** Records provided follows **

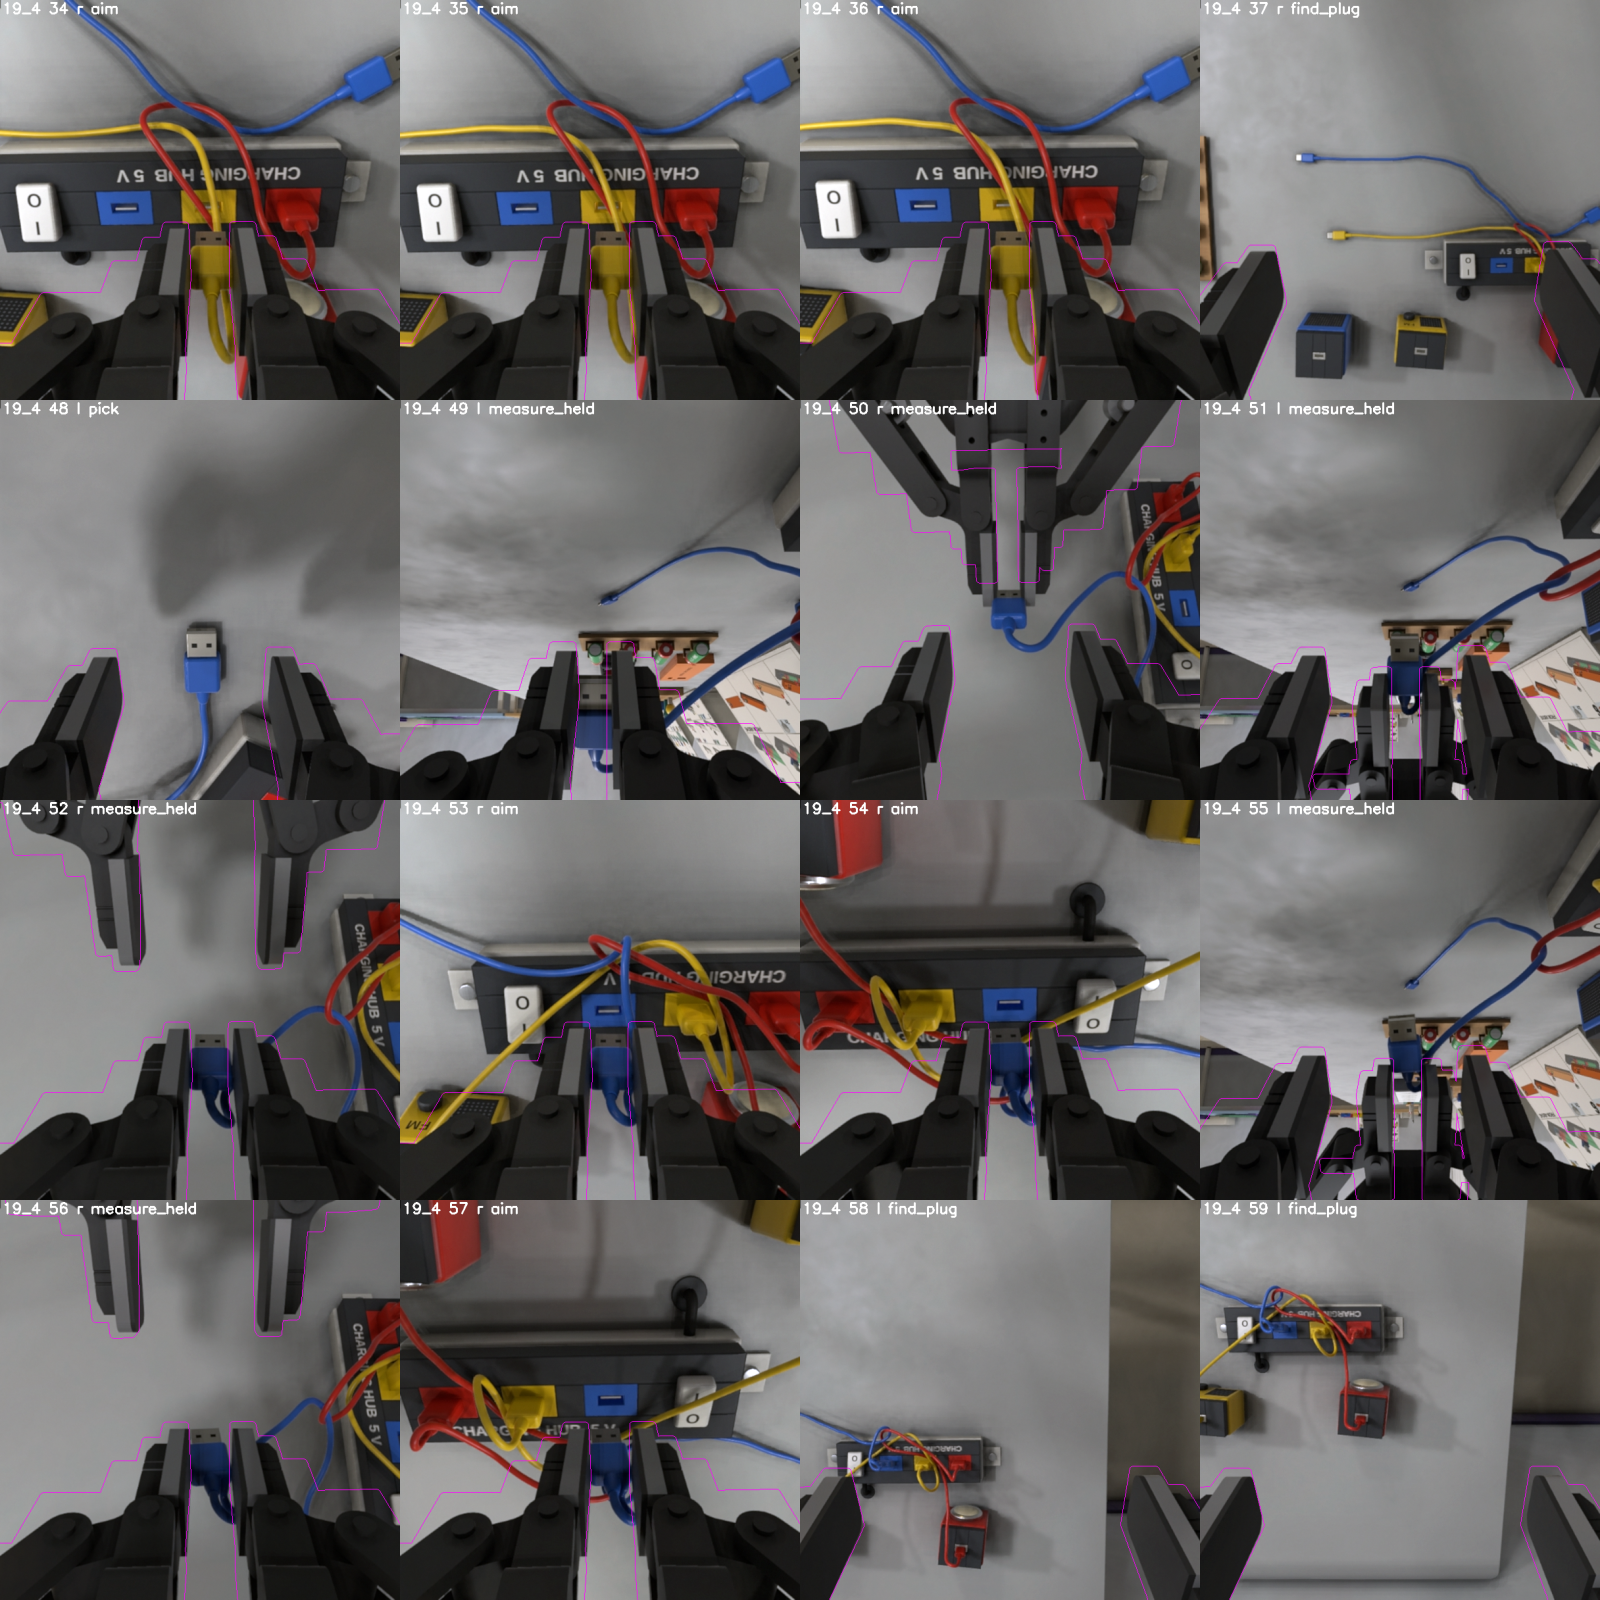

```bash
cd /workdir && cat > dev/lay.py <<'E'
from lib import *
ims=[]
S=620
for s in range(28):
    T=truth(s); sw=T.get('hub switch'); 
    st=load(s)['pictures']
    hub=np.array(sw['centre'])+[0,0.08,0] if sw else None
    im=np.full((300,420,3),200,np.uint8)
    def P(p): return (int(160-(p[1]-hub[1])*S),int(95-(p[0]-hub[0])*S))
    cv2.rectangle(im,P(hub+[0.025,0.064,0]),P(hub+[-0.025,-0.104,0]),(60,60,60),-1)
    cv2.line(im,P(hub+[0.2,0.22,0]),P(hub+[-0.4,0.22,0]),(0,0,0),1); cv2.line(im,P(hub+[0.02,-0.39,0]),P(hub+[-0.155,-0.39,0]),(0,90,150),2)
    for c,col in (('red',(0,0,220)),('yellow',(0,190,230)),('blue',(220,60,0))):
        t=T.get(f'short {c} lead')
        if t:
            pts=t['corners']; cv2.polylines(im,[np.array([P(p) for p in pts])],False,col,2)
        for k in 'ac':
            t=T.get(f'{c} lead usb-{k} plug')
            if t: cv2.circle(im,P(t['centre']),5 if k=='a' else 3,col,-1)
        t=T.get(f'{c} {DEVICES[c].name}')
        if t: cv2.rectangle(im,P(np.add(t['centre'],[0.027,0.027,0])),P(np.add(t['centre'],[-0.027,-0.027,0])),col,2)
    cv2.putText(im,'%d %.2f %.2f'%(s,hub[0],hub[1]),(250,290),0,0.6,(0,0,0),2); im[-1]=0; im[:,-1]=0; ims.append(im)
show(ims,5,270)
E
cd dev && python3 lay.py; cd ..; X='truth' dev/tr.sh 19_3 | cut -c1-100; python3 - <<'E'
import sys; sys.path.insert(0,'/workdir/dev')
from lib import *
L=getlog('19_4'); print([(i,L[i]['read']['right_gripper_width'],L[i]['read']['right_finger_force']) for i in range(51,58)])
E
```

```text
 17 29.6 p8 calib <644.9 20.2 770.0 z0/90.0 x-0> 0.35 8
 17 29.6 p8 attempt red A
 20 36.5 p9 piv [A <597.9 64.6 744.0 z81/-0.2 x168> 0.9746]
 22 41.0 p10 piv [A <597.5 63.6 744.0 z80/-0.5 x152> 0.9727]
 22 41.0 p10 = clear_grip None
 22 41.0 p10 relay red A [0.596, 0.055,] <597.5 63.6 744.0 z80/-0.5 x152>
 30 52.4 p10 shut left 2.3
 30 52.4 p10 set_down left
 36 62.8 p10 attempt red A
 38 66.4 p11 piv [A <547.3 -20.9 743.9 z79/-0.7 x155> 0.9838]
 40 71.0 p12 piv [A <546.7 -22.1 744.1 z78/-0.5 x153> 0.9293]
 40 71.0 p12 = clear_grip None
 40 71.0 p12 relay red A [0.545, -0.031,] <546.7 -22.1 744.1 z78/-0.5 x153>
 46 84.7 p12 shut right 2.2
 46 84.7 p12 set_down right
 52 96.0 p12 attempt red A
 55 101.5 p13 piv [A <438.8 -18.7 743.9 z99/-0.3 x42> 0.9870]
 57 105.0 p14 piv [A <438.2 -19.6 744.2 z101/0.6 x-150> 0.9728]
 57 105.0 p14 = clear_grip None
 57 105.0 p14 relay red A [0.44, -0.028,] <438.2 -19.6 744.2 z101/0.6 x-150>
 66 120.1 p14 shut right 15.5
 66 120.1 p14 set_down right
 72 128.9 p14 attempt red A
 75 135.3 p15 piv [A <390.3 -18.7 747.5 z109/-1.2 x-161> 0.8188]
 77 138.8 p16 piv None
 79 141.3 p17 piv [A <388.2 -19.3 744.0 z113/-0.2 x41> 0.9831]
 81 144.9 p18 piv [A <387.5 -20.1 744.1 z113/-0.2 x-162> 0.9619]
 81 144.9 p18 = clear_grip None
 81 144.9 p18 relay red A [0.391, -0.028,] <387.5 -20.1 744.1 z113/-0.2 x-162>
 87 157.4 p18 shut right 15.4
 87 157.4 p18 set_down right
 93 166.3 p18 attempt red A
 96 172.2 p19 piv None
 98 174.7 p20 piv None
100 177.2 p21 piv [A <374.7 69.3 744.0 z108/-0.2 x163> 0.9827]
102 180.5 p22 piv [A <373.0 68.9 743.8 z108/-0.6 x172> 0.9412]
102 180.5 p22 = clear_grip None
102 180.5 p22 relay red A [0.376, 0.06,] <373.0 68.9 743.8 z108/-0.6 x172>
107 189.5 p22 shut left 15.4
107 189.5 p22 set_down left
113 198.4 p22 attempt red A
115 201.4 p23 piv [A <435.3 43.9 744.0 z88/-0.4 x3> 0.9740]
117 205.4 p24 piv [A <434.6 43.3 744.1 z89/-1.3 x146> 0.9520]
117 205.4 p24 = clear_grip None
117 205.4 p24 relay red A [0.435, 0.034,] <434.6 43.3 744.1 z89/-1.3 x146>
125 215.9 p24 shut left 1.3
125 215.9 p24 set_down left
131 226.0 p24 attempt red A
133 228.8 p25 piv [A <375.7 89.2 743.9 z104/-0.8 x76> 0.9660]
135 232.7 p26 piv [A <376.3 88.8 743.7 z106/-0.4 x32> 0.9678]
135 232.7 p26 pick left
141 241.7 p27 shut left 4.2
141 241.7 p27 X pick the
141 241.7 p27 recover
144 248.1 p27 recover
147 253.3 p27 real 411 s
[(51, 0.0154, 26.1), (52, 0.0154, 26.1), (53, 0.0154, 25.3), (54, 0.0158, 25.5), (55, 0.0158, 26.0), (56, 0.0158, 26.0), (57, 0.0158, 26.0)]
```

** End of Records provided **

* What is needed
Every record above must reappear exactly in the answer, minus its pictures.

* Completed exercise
```bash
cd /workdir && cat > dev/lay.py <<'E'
from lib import *
ims=[]
S=620
for s in range(28):
    T=truth(s); sw=T.get('hub switch'); 
    st=load(s)['pictures']
    hub=np.array(sw['centre'])+[0,0.08,0] if sw else None
    im=np.full((300,420,3),200,np.uint8)
    def P(p): return (int(160-(p[1]-hub[1])*S),int(95-(p[0]-hub[0])*S))
    cv2.rectangle(im,P(hub+[0.025,0.064,0]),P(hub+[-0.025,-0.104,0]),(60,60,60),-1)
    cv2.line(im,P(hub+[0.2,0.22,0]),P(hub+[-0.4,0.22,0]),(0,0,0),1); cv2.line(im,P(hub+[0.02,-0.39,0]),P(hub+[-0.155,-0.39,0]),(0,90,150),2)
    for c,col in (('red',(0,0,220)),('yellow',(0,190,230)),('blue',(220,60,0))):
        t=T.get(f'short {c} lead')
        if t:
            pts=t['corners']; cv2.polylines(im,[np.array([P(p) for p in pts])],False,col,2)
        for k in 'ac':
            t=T.get(f'{c} lead usb-{k} plug')
            if t: cv2.circle(im,P(t['centre']),5 if k=='a' else 3,col,-1)
        t=T.get(f'{c} {DEVICES[c].name}')
        if t: cv2.rectangle(im,P(np.add(t['centre'],[0.027,0.027,0])),P(np.add(t['centre'],[-0.027,-0.027,0])),col,2)
    cv2.putText(im,'%d %.2f %.2f'%(s,hub[0],hub[1]),(250,290),0,0.6,(0,0,0),2); im[-1]=0; im[:,-1]=0; ims.append(im)
show(ims,5,270)
E
cd dev && python3 lay.py; cd ..; X='truth' dev/tr.sh 19_3 | cut -c1-100; python3 - <<'E'
import sys; sys.path.insert(0,'/workdir/dev')
from lib import *
L=getlog('19_4'); print([(i,L[i]['read']['right_gripper_width'],L[i]['read']['right_finger_force']) for i in range(51,58)])
E
```

```text
 17 29.6 p8 calib <644.9 20.2 770.0 z0/90.0 x-0> 0.35 8
 17 29.6 p8 attempt red A
 20 36.5 p9 piv [A <597.9 64.6 744.0 z81/-0.2 x168> 0.9746]
 22 41.0 p10 piv [A <597.5 63.6 744.0 z80/-0.5 x152> 0.9727]
 22 41.0 p10 = clear_grip None
 22 41.0 p10 relay red A [0.596, 0.055,] <597.5 63.6 744.0 z80/-0.5 x152>
 30 52.4 p10 shut left 2.3
 30 52.4 p10 set_down left
 36 62.8 p10 attempt red A
 38 66.4 p11 piv [A <547.3 -20.9 743.9 z79/-0.7 x155> 0.9838]
 40 71.0 p12 piv [A <546.7 -22.1 744.1 z78/-0.5 x153> 0.9293]
 40 71.0 p12 = clear_grip None
 40 71.0 p12 relay red A [0.545, -0.031,] <546.7 -22.1 744.1 z78/-0.5 x153>
 46 84.7 p12 shut right 2.2
 46 84.7 p12 set_down right
 52 96.0 p12 attempt red A
 55 101.5 p13 piv [A <438.8 -18.7 743.9 z99/-0.3 x42> 0.9870]
 57 105.0 p14 piv [A <438.2 -19.6 744.2 z101/0.6 x-150> 0.9728]
 57 105.0 p14 = clear_grip None
 57 105.0 p14 relay red A [0.44, -0.028,] <438.2 -19.6 744.2 z101/0.6 x-150>
 66 120.1 p14 shut right 15.5
 66 120.1 p14 set_down right
 72 128.9 p14 attempt red A
 75 135.3 p15 piv [A <390.3 -18.7 747.5 z109/-1.2 x-161> 0.8188]
 77 138.8 p16 piv None
 79 141.3 p17 piv [A <388.2 -19.3 744.0 z113/-0.2 x41> 0.9831]
 81 144.9 p18 piv [A <387.5 -20.1 744.1 z113/-0.2 x-162> 0.9619]
 81 144.9 p18 = clear_grip None
 81 144.9 p18 relay red A [0.391, -0.028,] <387.5 -20.1 744.1 z113/-0.2 x-162>
 87 157.4 p18 shut right 15.4
 87 157.4 p18 set_down right
 93 166.3 p18 attempt red A
 96 172.2 p19 piv None
 98 174.7 p20 piv None
100 177.2 p21 piv [A <374.7 69.3 744.0 z108/-0.2 x163> 0.9827]
102 180.5 p22 piv [A <373.0 68.9 743.8 z108/-0.6 x172> 0.9412]
102 180.5 p22 = clear_grip None
102 180.5 p22 relay red A [0.376, 0.06,] <373.0 68.9 743.8 z108/-0.6 x172>
107 189.5 p22 shut left 15.4
107 189.5 p22 set_down left
113 198.4 p22 attempt red A
115 201.4 p23 piv [A <435.3 43.9 744.0 z88/-0.4 x3> 0.9740]
117 205.4 p24 piv [A <434.6 43.3 744.1 z89/-1.3 x146> 0.9520]
117 205.4 p24 = clear_grip None
117 205.4 p24 relay red A [0.435, 0.034,] <434.6 43.3 744.1 z89/-1.3 x146>
125 215.9 p24 shut left 1.3
125 215.9 p24 set_down left
131 226.0 p24 attempt red A
133 228.8 p25 piv [A <375.7 89.2 743.9 z104/-0.8 x76> 0.9660]
135 232.7 p26 piv [A <376.3 88.8 743.7 z106/-0.4 x32> 0.9678]
135 232.7 p26 pick left
141 241.7 p27 shut left 4.2
141 241.7 p27 X pick the
141 241.7 p27 recover
144 248.1 p27 recover
147 253.3 p27 real 411 s
[(51, 0.0154, 26.1), (52, 0.0154, 26.1), (53, 0.0154, 25.3), (54, 0.0158, 25.5), (55, 0.0158, 26.0), (56, 0.0158, 26.0), (57, 0.0158, 26.0)]
```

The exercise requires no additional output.